Bari – “OGGI abbiamo approvato un bilancio che ha una natura anticrisi, che ha una intenzione di sostegno alla domanda interna e che ha una vocazione a difendere il cuore del welfare come il pezzo forte della nostra civiltà. Abbiamo compiuto delle scelte che hanno un carattere fortemente e volutamene politico”. Così il Presidente della Regione Puglia Nichi Vendola in conferenza stampa questo pomeriggio al termine della Giunta regionale (con i capigruppo e il presidente del Consiglio regionale) che ha approvato la manovra finanziaria di previsione 2013. Il Presidente Vendola, insieme con l’assessore al bilancio Michele Pelillo, ha illustrato ai giornalisti le misure principali del bilancio e cioè l’abbassamento della pressione fiscale per le fasce più basse e medio basse, il finanziamento con cinque milioni di euro per il Centro di Salute e Ambiente di Taranto, il raddoppio del finanziamento per le borse di studio, l’eliminazione della tassa di bollo per gli autoveicoli ecologici (gpl e metano) che si immatricoleranno nel 2013 (“un segnale in direzione della ecosostenibilità”) e l’eliminazione delle tasse di concessione regionale per il settore ricettivo (ristoranti, bar, alberghi).

“In questa manovra di bilancio – ha spiegato Vendola – siamo riusciti da un lato a difendere fino all’ultimo euro tutto ciò che sta nei salvadanai destinati alla protezione delle fragilità, delle vulnerabilità e delle povertà e dall’altro, nonostante i tagli terribili che abbiamo subito, siamo riusciti a raddoppiare il numero delle borse di studio (dal 35% al 70%), a portare risorse fresche su Taranto, dando un ulteriore segnale a quei processi di apertura del ciclo della qualità dell’ambiente, ma soprattutto siamo riusciti ad allentare la pressione fiscale per i cittadini. Penso che la Puglia sarà l’unico posto d’Italia in cui si toccano le tasse non per aumentarle ma per diminuirle”.

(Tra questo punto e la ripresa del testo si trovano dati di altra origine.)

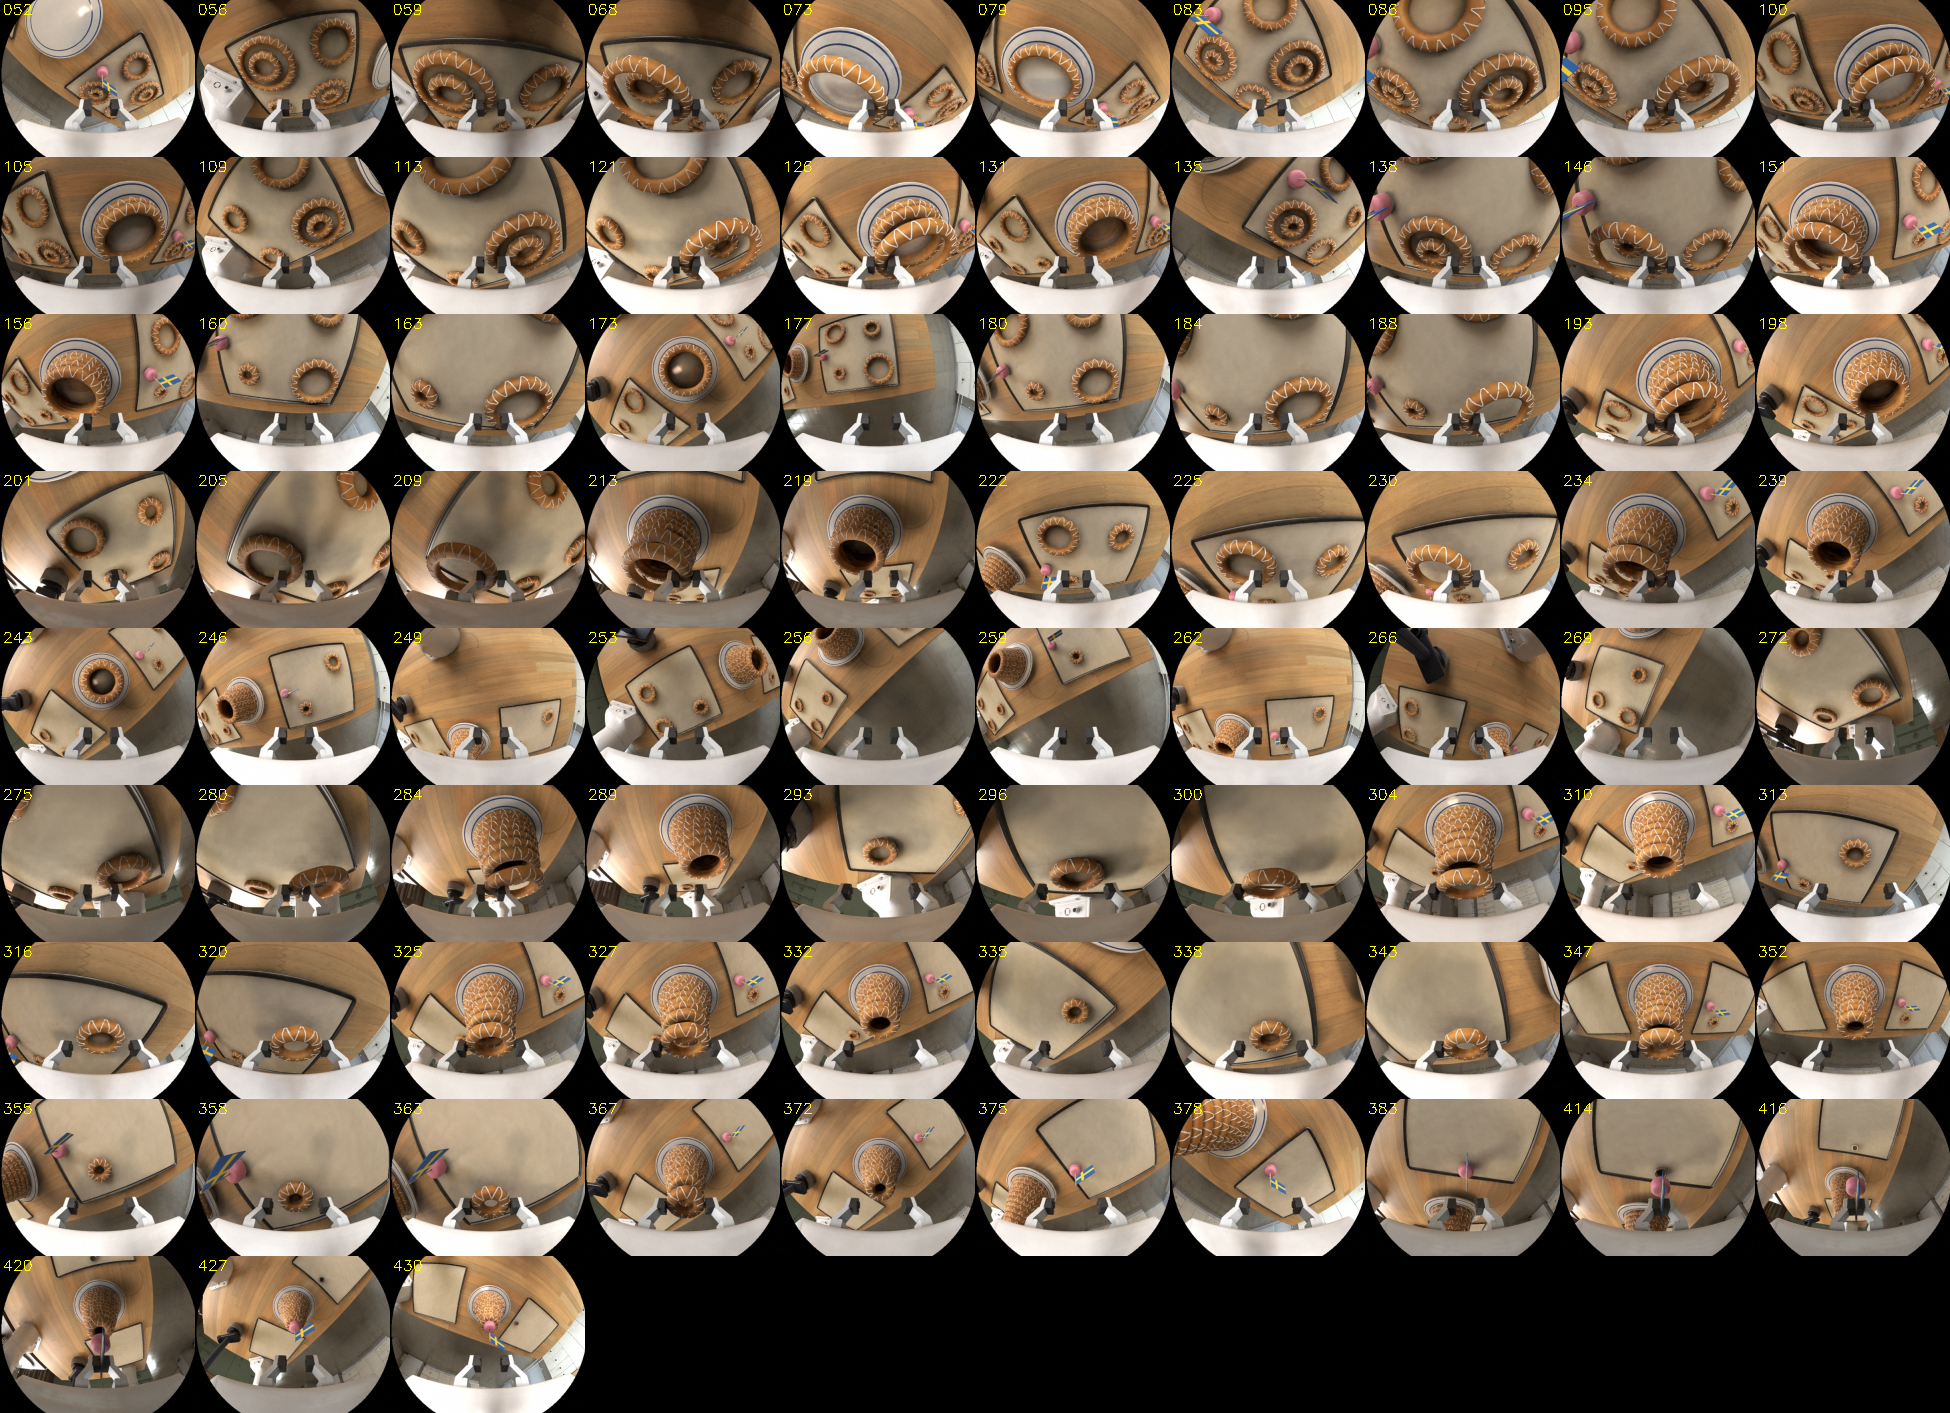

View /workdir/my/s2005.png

“Abbiamo mantenuto la promessa – ha aggiunto Vendola – e per il 2013 alleggeriamo la pressione fiscale sui pugliesi abbassando l’Irpef da 0,3 a 0,1 per i redditi che vanno da 0 a 15mila euro e dal 0,3 a 0,2 per i redditi da 15mila a 28mila euro. Una manovra anticrisi dunque che dà più ossigeno al mondo delle piccole imprese e al mondo dei pugliesi”. Infine Vendola ha annunciato che nella manovra di assestamento del 2013 sarà possibile intervenire anche sui ticket farmaceutici, impegno preso anche con i sindacati questa mattina.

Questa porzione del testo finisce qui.